Она посмотрела на него такими печальными глазами и замолчала.
— Девичья будет уничтожена немедленно… — заговорил Додонов, поощренный этим молчанием. — Я понимаю, что это грубо назначить цифру, но ведь это только гарантия.
— Благодарю вас, что вы так оценили мой позор… и знайте, что я, я любила вас… а теперь прощайте… навсегда. Вы меня убили…
Она не выдержала и громко зарыдала.

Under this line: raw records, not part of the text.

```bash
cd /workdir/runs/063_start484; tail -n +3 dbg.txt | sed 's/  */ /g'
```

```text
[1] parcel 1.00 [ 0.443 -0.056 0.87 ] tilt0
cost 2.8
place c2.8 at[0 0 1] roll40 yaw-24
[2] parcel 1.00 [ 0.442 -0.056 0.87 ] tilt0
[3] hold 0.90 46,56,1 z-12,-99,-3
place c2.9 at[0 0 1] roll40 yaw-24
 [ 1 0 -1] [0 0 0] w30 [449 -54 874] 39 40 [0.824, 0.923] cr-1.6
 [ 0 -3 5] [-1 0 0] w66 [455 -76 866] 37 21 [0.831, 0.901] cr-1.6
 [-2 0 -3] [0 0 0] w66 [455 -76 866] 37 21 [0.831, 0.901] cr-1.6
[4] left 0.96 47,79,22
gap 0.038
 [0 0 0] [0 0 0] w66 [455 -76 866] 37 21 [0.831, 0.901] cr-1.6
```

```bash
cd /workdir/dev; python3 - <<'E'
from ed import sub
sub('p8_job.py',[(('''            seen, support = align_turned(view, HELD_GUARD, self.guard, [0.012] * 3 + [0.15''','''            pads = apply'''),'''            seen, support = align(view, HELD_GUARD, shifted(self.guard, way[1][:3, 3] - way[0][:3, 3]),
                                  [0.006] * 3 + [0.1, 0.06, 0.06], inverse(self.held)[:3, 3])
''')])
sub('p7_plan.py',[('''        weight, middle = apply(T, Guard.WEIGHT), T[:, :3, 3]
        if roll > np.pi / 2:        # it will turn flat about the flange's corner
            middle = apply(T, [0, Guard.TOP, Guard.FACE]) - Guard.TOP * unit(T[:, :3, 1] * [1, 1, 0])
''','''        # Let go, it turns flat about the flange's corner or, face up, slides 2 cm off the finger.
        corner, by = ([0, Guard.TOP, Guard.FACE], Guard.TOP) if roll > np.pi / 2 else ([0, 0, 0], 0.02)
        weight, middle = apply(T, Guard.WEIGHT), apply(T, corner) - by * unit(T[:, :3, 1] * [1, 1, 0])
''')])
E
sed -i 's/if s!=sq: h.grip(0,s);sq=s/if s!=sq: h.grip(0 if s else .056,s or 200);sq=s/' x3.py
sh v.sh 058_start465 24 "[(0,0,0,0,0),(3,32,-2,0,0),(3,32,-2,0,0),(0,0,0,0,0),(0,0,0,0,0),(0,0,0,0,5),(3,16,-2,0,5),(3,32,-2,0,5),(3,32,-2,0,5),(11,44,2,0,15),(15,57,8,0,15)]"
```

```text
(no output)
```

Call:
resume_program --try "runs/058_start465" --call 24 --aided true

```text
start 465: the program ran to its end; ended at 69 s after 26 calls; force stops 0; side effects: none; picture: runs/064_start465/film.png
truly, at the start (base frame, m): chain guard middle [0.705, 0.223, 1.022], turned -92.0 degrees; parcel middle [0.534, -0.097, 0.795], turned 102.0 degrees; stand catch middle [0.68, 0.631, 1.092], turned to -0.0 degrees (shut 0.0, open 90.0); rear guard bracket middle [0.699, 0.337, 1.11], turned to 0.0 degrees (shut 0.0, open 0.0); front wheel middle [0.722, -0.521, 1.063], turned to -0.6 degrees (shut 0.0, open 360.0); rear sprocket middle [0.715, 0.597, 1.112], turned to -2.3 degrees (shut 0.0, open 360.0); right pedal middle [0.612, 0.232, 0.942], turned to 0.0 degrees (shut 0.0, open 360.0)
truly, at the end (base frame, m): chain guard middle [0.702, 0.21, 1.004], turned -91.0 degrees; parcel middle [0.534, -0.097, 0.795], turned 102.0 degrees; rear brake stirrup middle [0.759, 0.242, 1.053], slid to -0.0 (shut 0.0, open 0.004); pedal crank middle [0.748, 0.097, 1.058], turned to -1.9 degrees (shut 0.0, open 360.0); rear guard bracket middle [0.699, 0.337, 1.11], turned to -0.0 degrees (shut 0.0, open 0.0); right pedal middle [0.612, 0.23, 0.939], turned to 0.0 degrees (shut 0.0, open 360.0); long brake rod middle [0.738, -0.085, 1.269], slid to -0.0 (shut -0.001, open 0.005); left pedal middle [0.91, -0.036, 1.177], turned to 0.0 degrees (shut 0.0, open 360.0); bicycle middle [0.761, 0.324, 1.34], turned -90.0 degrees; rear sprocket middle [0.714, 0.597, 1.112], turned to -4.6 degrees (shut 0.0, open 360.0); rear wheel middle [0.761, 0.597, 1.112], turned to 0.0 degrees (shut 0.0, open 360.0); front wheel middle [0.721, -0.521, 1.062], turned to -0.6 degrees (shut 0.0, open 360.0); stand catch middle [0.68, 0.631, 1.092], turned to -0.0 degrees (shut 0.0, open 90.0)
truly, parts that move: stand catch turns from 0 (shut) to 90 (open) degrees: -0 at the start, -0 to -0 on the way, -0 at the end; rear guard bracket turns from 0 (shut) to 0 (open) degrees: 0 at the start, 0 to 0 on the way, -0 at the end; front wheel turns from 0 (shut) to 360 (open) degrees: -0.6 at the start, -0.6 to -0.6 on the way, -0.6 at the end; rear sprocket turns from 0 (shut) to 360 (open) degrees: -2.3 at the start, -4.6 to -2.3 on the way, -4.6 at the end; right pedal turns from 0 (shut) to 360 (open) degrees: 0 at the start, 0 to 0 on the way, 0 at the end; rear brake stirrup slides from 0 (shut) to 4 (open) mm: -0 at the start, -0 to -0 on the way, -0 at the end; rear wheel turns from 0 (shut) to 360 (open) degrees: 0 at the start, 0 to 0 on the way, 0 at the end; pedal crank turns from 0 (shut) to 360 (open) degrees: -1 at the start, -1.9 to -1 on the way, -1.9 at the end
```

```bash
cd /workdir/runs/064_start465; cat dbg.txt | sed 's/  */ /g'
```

Додонов хотел по дойти к ней, но она отстранила его движением руки.
— Если так, то вот мое последнее слово: выходите за меня замуж, — предлагал Додонов.
— Замуж?.. Чтобы вы бросили меня через неделю?.. Нет, одно мгновение я думала несколько иначе о вас, и если бы отдалась вам, то не за деньги и не за честь носить вашу фамилию… Прощайте, прощайте!..
— Опомнитесь, Антонида Васильевна…
— Довольно… будет…
Видимо, ей хотелось сказать ему что-то еще на прощание, но она только махнула рукой и убежала за ширму. Додонов постоял среди комнаты несколько минут и, стиснув зубы, проговорил:
— Тогда я вас куплю, Антонида Васильевна?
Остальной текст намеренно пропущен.